For \(i = 0, 1, ..., d-1\):
- Define the \((2k_{i+1})\)-variate polynomial: \(f_{r_i}^{(i)}(b,c):=\tilde{add_i}(r_i, b, c)(\tilde W_{i +1}(b)+\tilde W_{i +1}(c))+\tilde{mult_i}(r_i,b,c)(\tilde W_{i +1}(b) \cdot\tilde W_{i+1}(c))\)
- P claims that \(\sum_{b,c \in \{0,1\}^{k_{i+1}}} f_{r_i}^{(i)}(b,c) = m_i\).
- So that \(V\) may check this claim, \(P\) and \(V\) apply the sum-check protocol to \(f_{r_i}^{(i)}\), up until \(V’s\) final check in that protocol, when \(V\) must evaluate \(f_{r_i}^{(i)}\) at randomly chosen point \((b^∗,c^∗) \in F^{k_{i+1}} \times F^{k_{i+1}}\).
- Let \(l\) be the unique line satisfying \(l(0) = b^∗\) and \(l(1) = c^∗\). \(P\) sends a univariate polynomial \(q\) of degree at most \(k_{i+1}\) to \(V\), claimed to equal \(\tilde W_{i+1}\) restricted to \(l\).
- \(V\) now performs the final check in the sum-check protocol, using \(q(0)\) and \(q(1)\) instead of \(\tilde W_{i+1}(b^∗)\) and \(\tilde W_{i+1}(c^∗)\).
- \(V\) chooses \(r^∗ \in F\) at random and sets \(r_{i+1} = l(r^∗)\) and \(m_{i+1} \leftarrow q(r^*)\) (for details, see Section 4.5.2).
- To evaluate \(\tilde{add _ i}(r _ i, b^ * , c^ * )\), \(\tilde{mult _ i}(r _ i, b^ * , c^ * )\), we can do it in polylogarithmic time. We will discuss this in Section 4.6.6.
\(V\) checks directly that \(m_d = \tilde W_d(r_d)\) using VSBW13. Note that \(\tilde W_d\) is the MLE of input \(x\), and \(V\) can compute it in \(O(n)\), which \(n\) is the size of the input.

Example: Compute \(\tilde W\) in a circuit over \(F_5\) consisting entirely of multiplication gates compute_w

4 Discussion of Costs and Soundness¶

V’s runtime¶

The total communication cost is \(O(S_0 + dlogS)\), where \(S_0\) is the number of outputs.
The time cost to \(V\) is \(O(n + dlogS + t + S_0)\), where:
\(t\) is the amount of time required for \(V\) to evaluate \(\tilde{add_i}, \tilde{mult_i}\) for each layer \(i\).
\(n\) is the time required to evaluate \(\tilde W_d(r_d)\).
\(S_0\) is the time required to read the vector of claimed outputs and evaluate the corresponding MLE.
\(dlogS\) is the time required for \(V\) to send messages to \(P\) and process and check the messages from \(P\).

P’s runtime¶

\(O(S^3)\).
Can be improved by using Lagrange Interpolation.

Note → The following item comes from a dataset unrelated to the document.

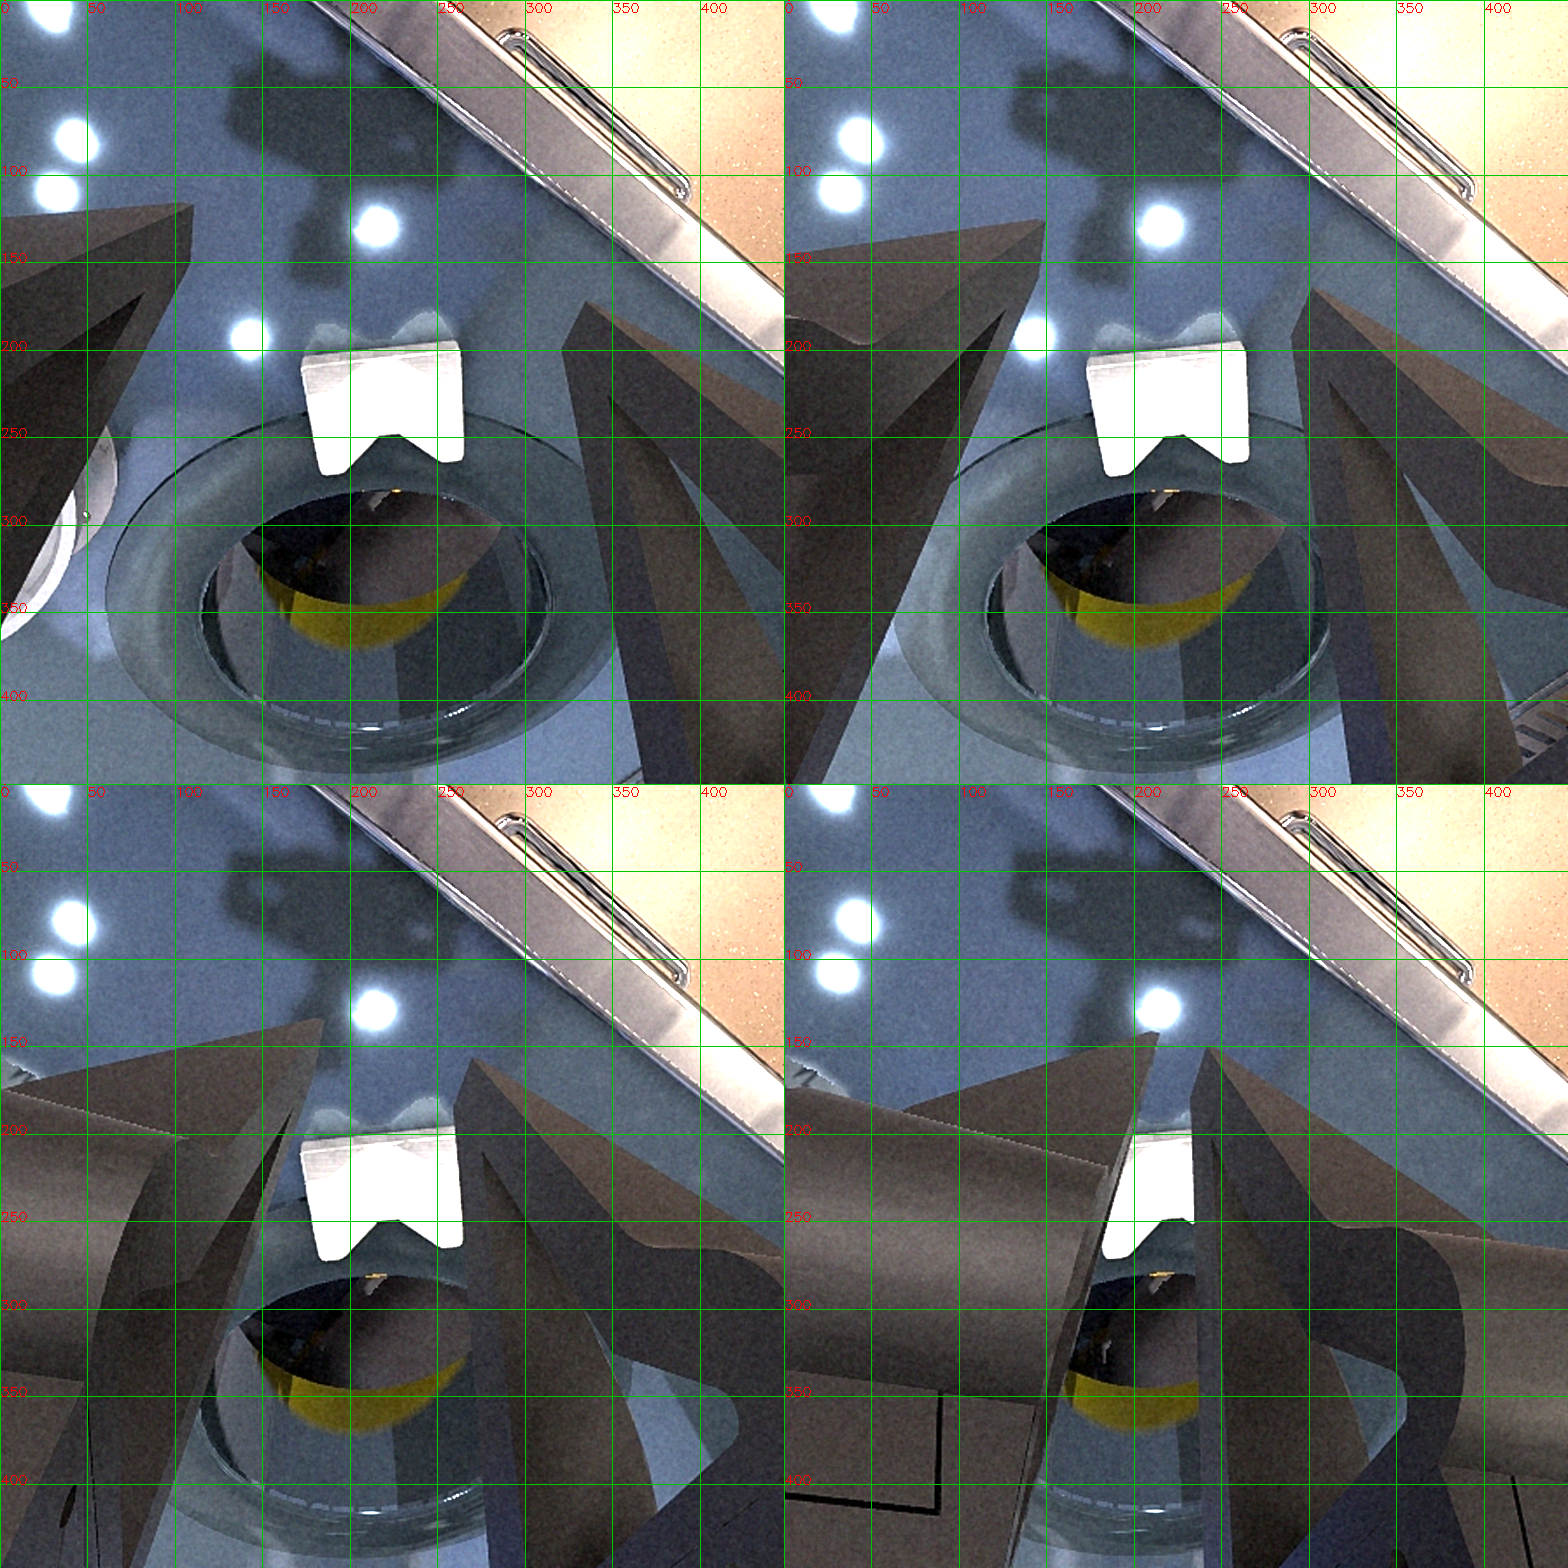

Round complexity and communication cost¶

\(O(dlogS)\) rounds.

Soundness error¶

The soundness error is: \(O(dlog(S)/|F|)\).

5 Evaluating \(\tilde {add}_i\) and \(\tilde {mult}_i\) Efficiently¶

The issue of the verifier efficiently evaluating \(\tilde {add} _ i\) and \(\tilde {mult} _ i\) at a random point \(\omega \in F^{k _ i+2k _ {i+1}}\) is a tricky one.

The papers CMT12, Tha13 show that the evaluation can be computed in \(O(k_i + k_{i+1}) = O(logS)\) time for a variety of common wiring patterns and specific circuits. For the circuits where \(\tilde {add}_i\) and \(\tilde {mult}_i\) cannot be evaluated in time sublinear in the circuit size \(S\) leverages cryptography, there is a cryptographic primitive called a polynomial commitment scheme to force the prover to accurately evaluate \(\tilde {add}_i\) and \(\tilde {mult}_i\) on its behalf.